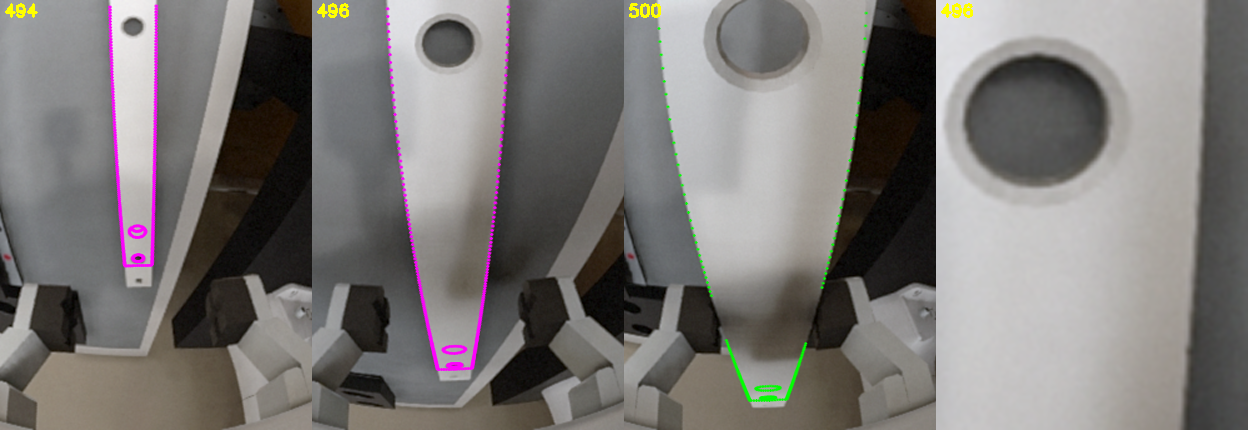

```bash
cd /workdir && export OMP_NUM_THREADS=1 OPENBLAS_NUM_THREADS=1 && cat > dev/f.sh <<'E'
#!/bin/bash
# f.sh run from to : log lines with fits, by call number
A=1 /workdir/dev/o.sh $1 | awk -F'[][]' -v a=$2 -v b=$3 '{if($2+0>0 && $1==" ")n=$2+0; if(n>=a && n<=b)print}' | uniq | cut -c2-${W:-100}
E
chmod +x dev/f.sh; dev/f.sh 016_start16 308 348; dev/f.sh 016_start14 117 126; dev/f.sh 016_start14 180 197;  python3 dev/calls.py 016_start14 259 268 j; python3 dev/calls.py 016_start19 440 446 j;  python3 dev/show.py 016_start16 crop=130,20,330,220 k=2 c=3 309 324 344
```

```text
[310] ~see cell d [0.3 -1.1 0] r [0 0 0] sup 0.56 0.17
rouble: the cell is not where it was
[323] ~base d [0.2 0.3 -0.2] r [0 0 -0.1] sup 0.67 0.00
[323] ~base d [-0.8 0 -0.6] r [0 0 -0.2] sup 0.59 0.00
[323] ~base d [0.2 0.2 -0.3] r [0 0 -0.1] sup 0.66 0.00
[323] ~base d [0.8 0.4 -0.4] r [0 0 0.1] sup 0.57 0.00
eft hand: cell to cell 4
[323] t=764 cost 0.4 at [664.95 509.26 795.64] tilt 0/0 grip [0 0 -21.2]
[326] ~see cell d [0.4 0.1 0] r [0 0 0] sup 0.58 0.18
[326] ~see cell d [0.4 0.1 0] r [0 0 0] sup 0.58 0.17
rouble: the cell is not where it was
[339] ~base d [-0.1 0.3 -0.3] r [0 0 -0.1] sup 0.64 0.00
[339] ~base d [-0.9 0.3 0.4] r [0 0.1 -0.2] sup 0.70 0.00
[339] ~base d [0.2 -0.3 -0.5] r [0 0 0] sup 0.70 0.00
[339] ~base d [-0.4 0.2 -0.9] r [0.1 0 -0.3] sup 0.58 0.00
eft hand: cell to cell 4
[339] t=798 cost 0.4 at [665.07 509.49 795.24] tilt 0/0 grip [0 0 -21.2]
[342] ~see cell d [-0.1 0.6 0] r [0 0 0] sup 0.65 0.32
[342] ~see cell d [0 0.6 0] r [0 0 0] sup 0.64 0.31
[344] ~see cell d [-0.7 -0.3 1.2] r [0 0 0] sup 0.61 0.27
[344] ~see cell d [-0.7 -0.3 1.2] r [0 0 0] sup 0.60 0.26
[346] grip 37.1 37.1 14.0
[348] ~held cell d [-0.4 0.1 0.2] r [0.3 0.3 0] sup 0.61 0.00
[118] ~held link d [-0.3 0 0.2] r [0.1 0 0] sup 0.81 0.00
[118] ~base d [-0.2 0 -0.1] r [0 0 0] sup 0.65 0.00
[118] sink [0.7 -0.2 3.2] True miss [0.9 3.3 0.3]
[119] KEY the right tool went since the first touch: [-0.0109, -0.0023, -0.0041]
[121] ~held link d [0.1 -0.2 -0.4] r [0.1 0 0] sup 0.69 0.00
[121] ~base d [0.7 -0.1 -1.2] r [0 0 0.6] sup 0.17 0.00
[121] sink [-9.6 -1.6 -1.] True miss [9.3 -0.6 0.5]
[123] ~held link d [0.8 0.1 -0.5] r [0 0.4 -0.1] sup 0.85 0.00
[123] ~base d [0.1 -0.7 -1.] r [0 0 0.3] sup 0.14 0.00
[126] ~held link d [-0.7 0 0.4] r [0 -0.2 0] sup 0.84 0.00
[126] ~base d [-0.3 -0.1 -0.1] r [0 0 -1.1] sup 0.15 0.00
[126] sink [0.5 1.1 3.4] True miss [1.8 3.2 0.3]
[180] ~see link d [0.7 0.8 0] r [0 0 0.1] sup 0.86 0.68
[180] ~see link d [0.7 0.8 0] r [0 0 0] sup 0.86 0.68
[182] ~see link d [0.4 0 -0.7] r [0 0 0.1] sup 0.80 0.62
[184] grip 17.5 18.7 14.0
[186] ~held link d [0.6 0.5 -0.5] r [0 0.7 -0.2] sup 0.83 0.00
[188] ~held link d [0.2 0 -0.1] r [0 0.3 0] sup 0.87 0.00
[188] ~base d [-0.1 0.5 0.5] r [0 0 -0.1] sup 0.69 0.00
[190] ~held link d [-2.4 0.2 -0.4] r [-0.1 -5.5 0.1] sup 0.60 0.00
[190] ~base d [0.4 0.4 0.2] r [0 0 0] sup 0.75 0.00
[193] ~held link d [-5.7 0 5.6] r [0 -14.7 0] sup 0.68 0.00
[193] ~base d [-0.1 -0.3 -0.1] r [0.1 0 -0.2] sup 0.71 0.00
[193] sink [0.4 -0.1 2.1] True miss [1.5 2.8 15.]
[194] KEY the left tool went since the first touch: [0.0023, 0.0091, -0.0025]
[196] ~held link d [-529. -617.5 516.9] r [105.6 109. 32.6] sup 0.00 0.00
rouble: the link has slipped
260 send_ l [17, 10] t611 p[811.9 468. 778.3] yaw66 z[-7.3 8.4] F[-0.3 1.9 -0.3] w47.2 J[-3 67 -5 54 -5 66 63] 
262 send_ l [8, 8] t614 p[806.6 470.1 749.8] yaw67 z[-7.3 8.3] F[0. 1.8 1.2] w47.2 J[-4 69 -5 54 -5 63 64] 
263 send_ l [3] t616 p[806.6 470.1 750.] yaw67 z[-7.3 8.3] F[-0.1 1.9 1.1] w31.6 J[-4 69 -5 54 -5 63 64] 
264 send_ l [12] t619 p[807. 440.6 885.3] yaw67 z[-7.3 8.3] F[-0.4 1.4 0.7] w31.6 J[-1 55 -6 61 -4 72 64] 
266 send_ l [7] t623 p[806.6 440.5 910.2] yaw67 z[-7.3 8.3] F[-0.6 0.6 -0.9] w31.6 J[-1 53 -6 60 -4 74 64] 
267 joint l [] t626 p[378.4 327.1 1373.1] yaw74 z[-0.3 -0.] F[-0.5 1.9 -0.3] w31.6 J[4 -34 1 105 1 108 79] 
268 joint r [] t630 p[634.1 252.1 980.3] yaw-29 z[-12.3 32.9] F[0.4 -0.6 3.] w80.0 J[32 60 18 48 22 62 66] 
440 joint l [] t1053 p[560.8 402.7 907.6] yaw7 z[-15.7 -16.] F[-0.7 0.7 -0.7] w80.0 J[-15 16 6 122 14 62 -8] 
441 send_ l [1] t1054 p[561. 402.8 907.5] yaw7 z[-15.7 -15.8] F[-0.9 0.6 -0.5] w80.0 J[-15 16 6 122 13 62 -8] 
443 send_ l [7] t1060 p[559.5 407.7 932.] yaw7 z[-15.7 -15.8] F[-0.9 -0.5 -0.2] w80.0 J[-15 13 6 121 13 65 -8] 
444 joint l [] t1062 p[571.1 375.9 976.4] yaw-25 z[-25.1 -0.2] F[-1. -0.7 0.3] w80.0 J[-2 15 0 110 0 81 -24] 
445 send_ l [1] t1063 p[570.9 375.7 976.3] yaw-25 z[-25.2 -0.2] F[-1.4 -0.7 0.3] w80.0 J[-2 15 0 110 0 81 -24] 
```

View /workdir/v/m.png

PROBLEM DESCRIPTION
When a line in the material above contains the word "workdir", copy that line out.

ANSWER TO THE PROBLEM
cd /workdir && export OMP_NUM_THREADS=1 OPENBLAS_NUM_THREADS=1 && cat > dev/f.sh <<'E'
A=1 /workdir/dev/o.sh $1 | awk -F'[][]' -v a=$2 -v b=$3 '{if($2+0>0 && $1==" ")n=$2+0; if(n>=a && n<=b)print}' | uniq | cut -c2-${W:-100}
View /workdir/v/m.png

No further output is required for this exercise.